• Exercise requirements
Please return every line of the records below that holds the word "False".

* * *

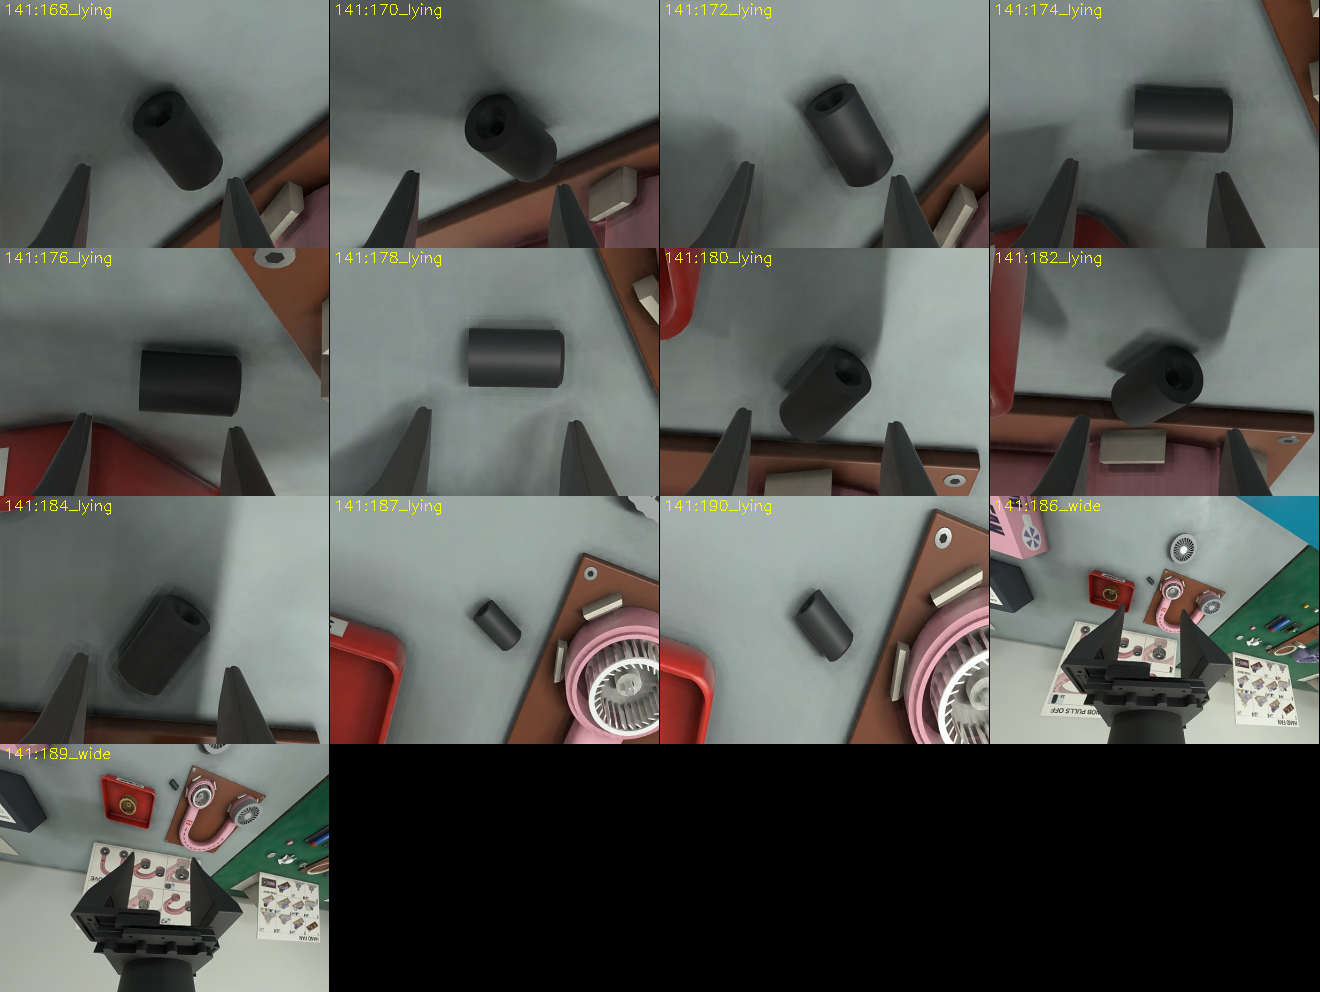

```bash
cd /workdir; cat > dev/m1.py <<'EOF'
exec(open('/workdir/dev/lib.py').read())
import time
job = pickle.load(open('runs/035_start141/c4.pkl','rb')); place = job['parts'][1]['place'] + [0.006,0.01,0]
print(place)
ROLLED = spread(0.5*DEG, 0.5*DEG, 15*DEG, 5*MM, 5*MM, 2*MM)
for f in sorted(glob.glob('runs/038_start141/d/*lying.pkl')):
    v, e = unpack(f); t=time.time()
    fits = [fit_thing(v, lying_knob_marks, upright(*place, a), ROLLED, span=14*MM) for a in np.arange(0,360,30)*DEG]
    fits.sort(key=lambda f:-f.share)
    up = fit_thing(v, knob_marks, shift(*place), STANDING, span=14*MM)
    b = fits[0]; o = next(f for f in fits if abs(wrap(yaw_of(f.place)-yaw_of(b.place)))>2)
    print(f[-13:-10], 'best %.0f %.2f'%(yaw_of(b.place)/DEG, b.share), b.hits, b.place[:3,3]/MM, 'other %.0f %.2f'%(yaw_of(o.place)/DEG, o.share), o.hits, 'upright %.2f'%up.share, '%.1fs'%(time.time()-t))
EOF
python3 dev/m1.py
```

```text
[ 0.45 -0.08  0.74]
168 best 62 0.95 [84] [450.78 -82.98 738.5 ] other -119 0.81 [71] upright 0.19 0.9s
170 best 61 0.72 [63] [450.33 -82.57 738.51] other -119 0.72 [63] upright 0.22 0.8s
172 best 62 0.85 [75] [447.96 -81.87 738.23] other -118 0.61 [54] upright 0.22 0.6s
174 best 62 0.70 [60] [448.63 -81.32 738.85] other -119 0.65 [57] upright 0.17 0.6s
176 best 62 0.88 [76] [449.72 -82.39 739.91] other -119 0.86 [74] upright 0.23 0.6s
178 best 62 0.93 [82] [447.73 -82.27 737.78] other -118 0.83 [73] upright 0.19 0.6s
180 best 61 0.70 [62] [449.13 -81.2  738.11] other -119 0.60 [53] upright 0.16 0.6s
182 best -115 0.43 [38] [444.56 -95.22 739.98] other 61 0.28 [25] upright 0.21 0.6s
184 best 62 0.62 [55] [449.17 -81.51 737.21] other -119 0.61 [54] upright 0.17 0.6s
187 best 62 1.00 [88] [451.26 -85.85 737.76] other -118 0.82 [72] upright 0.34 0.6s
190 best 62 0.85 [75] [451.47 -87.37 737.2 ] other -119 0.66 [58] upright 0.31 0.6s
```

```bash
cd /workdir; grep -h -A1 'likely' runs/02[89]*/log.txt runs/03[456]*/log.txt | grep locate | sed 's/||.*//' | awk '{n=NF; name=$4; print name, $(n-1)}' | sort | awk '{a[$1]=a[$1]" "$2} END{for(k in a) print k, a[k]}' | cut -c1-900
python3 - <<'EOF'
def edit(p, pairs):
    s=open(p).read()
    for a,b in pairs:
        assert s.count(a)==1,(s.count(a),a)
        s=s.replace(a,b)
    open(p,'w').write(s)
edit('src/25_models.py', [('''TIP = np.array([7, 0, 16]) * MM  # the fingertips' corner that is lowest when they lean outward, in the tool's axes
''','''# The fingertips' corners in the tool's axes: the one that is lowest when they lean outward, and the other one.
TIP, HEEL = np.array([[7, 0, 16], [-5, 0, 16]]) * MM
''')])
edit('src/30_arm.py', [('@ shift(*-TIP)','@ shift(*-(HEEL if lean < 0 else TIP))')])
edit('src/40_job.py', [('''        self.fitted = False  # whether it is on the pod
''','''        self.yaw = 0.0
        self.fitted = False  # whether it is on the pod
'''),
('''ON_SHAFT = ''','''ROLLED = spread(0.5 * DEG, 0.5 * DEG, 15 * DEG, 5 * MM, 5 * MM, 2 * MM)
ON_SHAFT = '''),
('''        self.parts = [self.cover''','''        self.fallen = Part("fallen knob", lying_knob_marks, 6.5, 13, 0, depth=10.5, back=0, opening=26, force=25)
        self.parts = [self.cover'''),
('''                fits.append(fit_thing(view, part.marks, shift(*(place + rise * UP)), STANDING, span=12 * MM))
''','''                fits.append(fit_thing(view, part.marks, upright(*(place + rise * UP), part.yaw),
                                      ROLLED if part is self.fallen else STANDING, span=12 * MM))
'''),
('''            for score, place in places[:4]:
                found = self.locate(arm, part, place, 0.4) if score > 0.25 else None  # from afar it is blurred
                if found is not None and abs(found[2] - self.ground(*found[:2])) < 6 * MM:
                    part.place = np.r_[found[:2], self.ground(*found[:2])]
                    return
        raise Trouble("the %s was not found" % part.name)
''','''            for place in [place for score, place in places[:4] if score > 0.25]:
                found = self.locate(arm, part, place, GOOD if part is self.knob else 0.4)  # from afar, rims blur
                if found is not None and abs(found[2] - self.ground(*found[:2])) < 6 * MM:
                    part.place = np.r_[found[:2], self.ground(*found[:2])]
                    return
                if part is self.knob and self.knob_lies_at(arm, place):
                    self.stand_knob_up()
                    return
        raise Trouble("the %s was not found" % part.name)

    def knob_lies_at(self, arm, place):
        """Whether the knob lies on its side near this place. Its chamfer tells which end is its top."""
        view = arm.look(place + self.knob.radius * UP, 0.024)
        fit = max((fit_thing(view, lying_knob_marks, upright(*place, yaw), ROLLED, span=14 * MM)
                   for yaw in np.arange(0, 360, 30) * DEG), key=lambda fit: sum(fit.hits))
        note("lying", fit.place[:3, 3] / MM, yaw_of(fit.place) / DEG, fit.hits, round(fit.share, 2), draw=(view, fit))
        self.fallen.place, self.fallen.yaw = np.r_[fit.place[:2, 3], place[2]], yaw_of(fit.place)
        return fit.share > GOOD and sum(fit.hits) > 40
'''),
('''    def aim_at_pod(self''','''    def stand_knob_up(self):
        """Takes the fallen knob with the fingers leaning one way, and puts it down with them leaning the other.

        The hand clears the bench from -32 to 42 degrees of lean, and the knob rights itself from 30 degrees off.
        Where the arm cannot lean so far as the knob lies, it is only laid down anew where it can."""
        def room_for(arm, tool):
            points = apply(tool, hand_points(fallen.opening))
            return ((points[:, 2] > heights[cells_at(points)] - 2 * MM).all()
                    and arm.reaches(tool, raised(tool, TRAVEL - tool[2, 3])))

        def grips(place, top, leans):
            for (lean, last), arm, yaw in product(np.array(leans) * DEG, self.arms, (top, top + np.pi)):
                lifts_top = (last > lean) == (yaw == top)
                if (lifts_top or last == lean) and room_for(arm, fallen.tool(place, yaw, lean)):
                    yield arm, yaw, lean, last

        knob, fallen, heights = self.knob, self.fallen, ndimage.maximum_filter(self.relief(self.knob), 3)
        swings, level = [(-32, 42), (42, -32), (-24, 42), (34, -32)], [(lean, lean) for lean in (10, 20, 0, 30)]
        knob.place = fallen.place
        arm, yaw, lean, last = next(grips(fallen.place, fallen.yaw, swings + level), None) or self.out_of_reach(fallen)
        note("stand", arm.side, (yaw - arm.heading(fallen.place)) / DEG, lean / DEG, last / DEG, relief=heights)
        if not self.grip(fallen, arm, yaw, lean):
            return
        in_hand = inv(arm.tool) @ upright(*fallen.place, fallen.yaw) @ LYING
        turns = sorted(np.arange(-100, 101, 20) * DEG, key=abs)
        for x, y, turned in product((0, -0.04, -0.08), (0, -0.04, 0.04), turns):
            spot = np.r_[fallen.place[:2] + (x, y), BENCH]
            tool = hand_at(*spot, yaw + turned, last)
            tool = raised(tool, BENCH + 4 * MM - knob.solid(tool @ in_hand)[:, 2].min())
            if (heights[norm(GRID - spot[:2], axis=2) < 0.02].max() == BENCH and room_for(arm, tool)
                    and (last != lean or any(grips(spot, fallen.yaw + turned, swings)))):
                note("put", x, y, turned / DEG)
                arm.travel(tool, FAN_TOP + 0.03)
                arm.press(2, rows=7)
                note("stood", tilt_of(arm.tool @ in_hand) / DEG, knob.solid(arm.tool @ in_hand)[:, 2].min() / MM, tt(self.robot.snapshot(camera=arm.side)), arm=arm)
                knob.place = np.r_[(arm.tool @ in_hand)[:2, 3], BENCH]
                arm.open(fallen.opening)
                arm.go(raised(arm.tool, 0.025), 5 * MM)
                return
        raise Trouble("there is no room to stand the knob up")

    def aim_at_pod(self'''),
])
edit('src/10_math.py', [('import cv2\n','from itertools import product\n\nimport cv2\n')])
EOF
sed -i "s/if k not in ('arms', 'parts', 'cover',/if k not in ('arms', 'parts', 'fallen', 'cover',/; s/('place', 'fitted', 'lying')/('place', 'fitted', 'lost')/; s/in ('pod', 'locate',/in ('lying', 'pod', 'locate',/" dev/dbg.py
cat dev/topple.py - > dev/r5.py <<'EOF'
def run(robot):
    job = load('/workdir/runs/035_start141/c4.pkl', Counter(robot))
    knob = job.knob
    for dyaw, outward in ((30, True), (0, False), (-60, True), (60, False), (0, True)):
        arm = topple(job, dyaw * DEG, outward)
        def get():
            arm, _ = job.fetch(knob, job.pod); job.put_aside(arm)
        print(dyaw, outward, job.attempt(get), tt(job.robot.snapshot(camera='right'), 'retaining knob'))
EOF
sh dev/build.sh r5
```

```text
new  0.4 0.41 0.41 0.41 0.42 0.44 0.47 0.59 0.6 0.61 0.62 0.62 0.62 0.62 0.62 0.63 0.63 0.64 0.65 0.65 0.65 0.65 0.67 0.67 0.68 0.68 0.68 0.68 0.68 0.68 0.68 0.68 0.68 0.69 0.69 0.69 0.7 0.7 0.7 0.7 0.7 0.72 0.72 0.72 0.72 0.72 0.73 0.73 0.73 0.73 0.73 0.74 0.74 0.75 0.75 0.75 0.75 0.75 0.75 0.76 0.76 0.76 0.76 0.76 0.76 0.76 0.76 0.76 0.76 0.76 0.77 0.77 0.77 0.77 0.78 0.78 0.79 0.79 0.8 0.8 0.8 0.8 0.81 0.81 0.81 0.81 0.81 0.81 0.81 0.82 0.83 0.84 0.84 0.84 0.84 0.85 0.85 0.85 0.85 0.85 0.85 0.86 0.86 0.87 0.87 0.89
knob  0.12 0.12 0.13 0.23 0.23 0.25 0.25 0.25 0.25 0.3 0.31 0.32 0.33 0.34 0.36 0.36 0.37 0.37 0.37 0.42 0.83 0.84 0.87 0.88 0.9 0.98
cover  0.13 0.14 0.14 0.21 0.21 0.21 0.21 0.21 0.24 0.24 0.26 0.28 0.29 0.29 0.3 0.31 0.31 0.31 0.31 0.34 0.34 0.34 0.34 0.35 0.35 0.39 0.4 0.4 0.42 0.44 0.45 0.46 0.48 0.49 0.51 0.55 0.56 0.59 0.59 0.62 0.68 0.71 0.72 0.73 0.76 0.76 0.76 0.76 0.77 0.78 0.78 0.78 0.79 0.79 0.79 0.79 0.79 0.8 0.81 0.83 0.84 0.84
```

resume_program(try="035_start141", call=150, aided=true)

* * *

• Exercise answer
edit('src/40_job.py', [('''        self.fitted = False  # whether it is on the pod
        self.fitted = False  # whether it is on the pod
    for dyaw, outward in ((30, True), (0, False), (-60, True), (60, False), (0, True)):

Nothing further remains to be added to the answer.